Data from research provider Preqin shows China-focused VCs raised $1.3bn in dollar funding in 2024, down from $30bn raised over 2021 and 2022.

The figure does not include renminbi fundraising, which is more readily available and on which start-ups have been increasingly dependent.

Still, the relative dearth of funding compared with the US has left many promising Chinese start-ups to raise money at valuations significantly below their American peers.

“The top Chinese robotics companies would probably be valued five to 10 times higher if they were in the US,” said Xing Meng, a partner at 5Y Capital, a Shanghai-based venture capital group.

Meng said there were vast opportunities to invest in Chinese robotics start-ups making everything from autonomous lawnmowers to artificial intelligence-enabled smart devices. They benefit from a deep pool of product managers and engineers with experience scaling production. “The entire robotics supply chain is in China,” he said.

US-China tensions have spurred many managers to fundraise globally for dollars rather than primarily in the US as was the case in years past. Commitments to new funds are coming from elsewhere in Asia, the Middle East and Europe, as well as the US, said the people familiar with fundraising efforts.

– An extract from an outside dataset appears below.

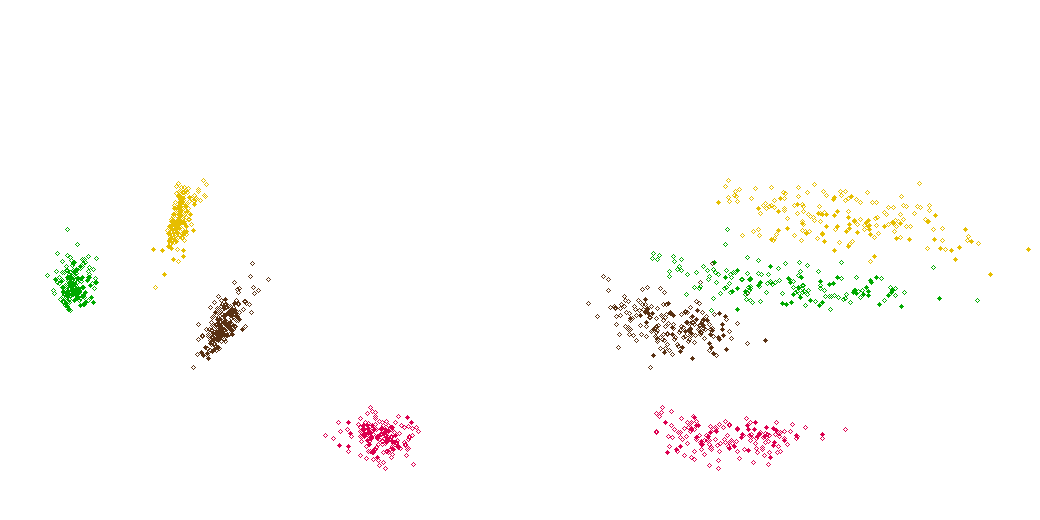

Some of the obstacles that prevented money from flowing to Chinese start-ups have also begun to subside. After reining in China’s tech companies, President Xi Jinping in February held a high-profile meeting with entrepreneurs and pledged to improve the business environment.

The booming Hong Kong stock market, with initial public offerings bringing in HK$135bn in the first eight months of the year, has also begun offering VCs and their investors a path to liquidity after IPOs for major start-ups in mainland China and US markets came to a near halt because of policy issues.

Other barriers remain, including US rules restricting American investment in Chinese AI, semiconductor and quantum start-ups, which were first unveiled in 2023 and went into effect in January.

Washington tested the new rules this spring by launching a review of US venture firm Benchmark’s investment in Manus, an AI agent provider founded in China that later moved to Singapore amid rising scrutiny.

The rise of Chinese AI groups such as DeepSeek and robotics start-ups including Unitree has focused global interest on the country’s fledgling tech companies. But for now, many investors are trying to gather information rather than pouring in capital.

Yair Reem, a partner at green tech investor Extantia Capital, travelled with a group of foreign VC executives to China this summer to assess “where we should not invest any more”, he said.

Reem left with a greater appreciation of China’s manufacturing prowess in technologies ranging from batteries to green hydrogen. “You realise it’s impossible to compete with them,” he said.

Source Code, BA Capital, Qiming and Lightspeed China did not respond to requests for comment.